Ainda estamos à espera que a definição de violação seja alterada. A ideia é considerar qualquer relação sexual não consentida livre e conscientemente como violação, muito simplesmente. Espero que nenhum político proponha um referendo sobre esta questão. A alteração da definição não só terá um impacto nas sentenças proferidas, como sensibilizará o público, possíveis testemunhas que, compreendendo que a violação é uma violação, não hesitarão, mas pegarão imediatamente no telemóvel e ligarão para o 112.

A alteração da lei de trânsito, que estabelece que é o peão que tem prioridade nas faixas de rodagem e que o condutor é obrigado a parar quando vê um peão a aproximar-se da passadeira, revelou-se revolucionária. De repente, os condutores são capazes de abrandar antes de atravessar e há muito menos vítimas do que quando o culpado pode ter sido aquele que “entrou na faixa” enquanto o condutor em excesso de velocidade não conseguia parar.

O mesmo acontecerá com a alteração da definição de violação. Os potenciais violadores compreenderão que não se vão safar facilmente, que não será a vítima a ter de explicar porque é que não gritou. E as testemunhas da violação também saberão que a lei não oferece ao violador mais formas de se eximir à responsabilidade, de a atribuir à vítima, de a envergonhar, de a intimidar e de manipular as testemunhas.

A violação cometida por Dorian S. está perfeitamente reflectida na redação do artigo. 197 do Código Penal: “quem, por meio de violência, ameaça ilegal ou engano, leva outra pessoa a ter relações sexuais”. Houve violência, não apenas violência sexual, porque a sexual não é suficiente de acordo com esta disposição. Houve ameaças, houve violações. Apesar disso, as pessoas que passaram pelo local do crime não tiraram os seus telemóveis, mas foram-se embora depois de o violador os ter exigido de forma vulgar. A disposição não funciona porque deixa margem para interpretações amplas, envolvendo pelo menos três actores numa situação de violação: o violador, a violada e aquele que poderá verificar em que medida a mulher se defendeu.

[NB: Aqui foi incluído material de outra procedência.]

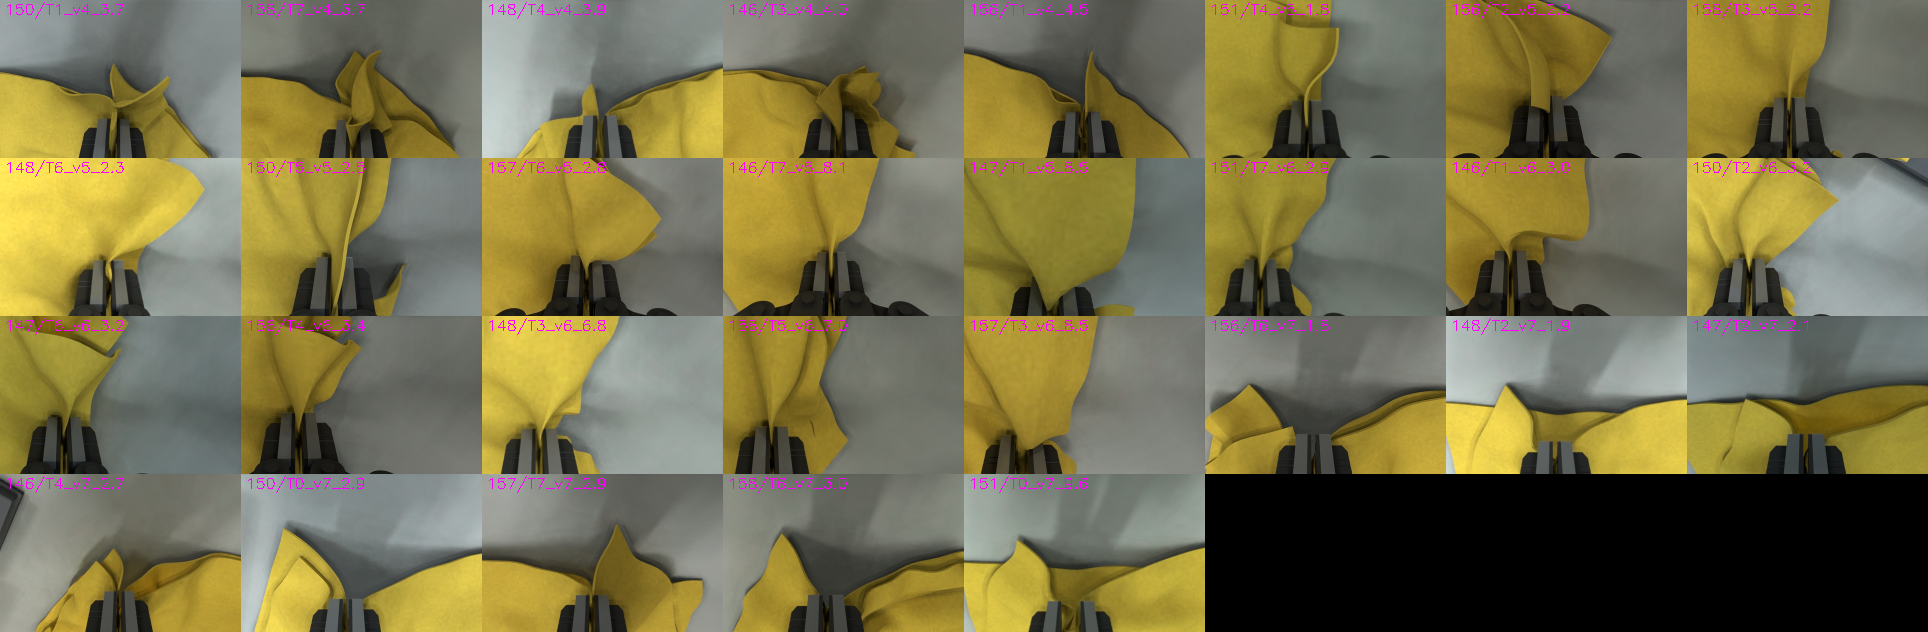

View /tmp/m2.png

Se Liza tivesse sobrevivido, provavelmente estaríamos a ler sobre o que vestia, por que razão andava sozinha, por que razão àquela hora, e se era claro que não queria esta “relação sexual” e estava a pedir ajuda, ou talvez tivesse álcool no sangue – qualquer uma destas informações poderia ser usada contra ela. O tribunal e os meios de comunicação social adaptar-se-iam a todas as circunstâncias e continuaríamos a saber pouco sobre Dorian S.. Nem um nome, nem um rosto, nem por que razão pegou numa fogueira e numa faca e saiu de casa para se esconder no portão de ul. Grua com intenção de violar, matar. Estaria ele a planear, estaria ele apenas atrás de Liza, estaria ele pronto para atacar qualquer pessoa que passasse por ali? E este deveria ser o objeto de investigação: o que leva uma pessoa a infligir dor a outro ser humano, a tirar uma vida, a violar.

Se Liza tivesse sobrevivido e engravidado em resultado de uma violação, o público teria começado a questionar se ela deveria ter direito a um aborto. Agora que houve uma mudança de poder, será que uma moção sobre este assunto que foi para o Ministério Público, sem ser tocada, não iria para os meios de comunicação social amigos que começariam a lamentar a conceção e a inocência do zigoto? Teria a acusação agido rapidamente ou a Equipa de Sonho do Aborto, sem esperar pela acusação, teria ajudado Liza?

Se Liza tivesse sobrevivido ao ataque, estaríamos a aprender muito sobre Liza, porque a lei, com a sua interpretação abrangente da cláusula de violação, abre a porta a isso, ou melhor, parte as janelas, invadindo a privacidade da vítima, cujos actos começam a ser seguidos por todo o país.

No entanto, a Liza está morta. E a sua morte expõe, de certa forma, o violador. Faz com que disposições vagas deixem de a proteger. E que assim seja. Concentremo-nos nele, em Dorian S. – e que esse seja o argumento final para mudar a lei. Não deixem que os violadores sintam que podem violar, bater, ir embora e regressar a casa pacificamente, convencidos de que a vítima pode ser silenciada, que o caso não será publicado porque eles – homens brancos, polacos, católicos – estão protegidos por privilégios.